Future research could expand on this study by investigating the long-term performance and durability of moringa oleifera-based biodiesel blends in a variety of engine types and operational conditions to ensure consistent efficiency and emission reduction. Further optimization of the concentrations of zirconium oxide and 1-hexanol, along with exploring the impact of other additives, could enhance the blends’ performance.
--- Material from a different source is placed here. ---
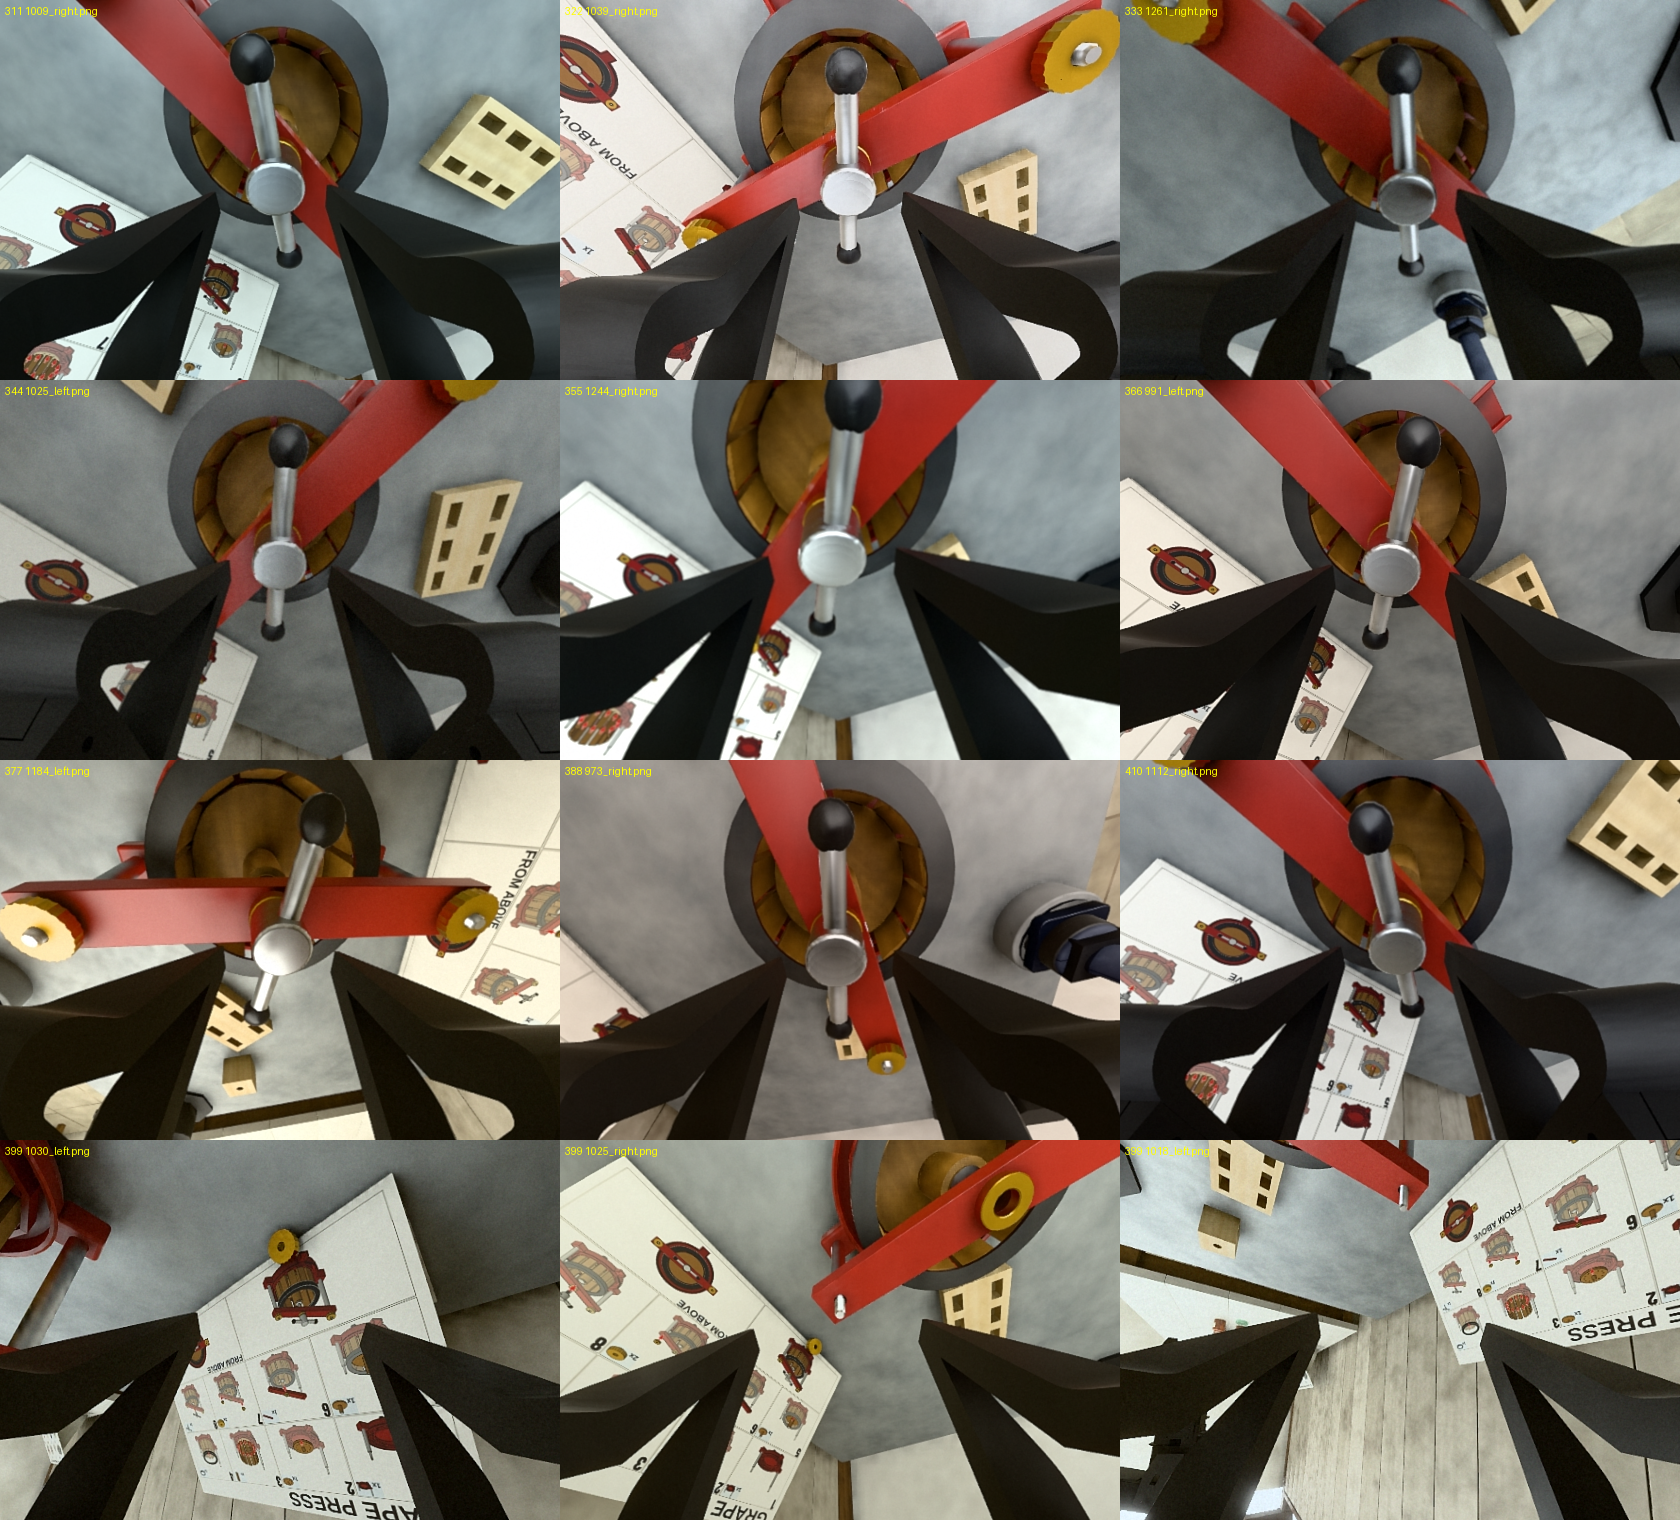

Additionally, integrating these biodiesel blends with other renewable fuels and conducting comprehensive life cycle and economic assessments would provide valuable insights into their sustainability and feasibility for large-scale applications. Finally, expanding the use of machine learning models to predict fuel performance and emissions across different engine configurations would strengthen the potential for widespread adoption in the transportation and energy sectors.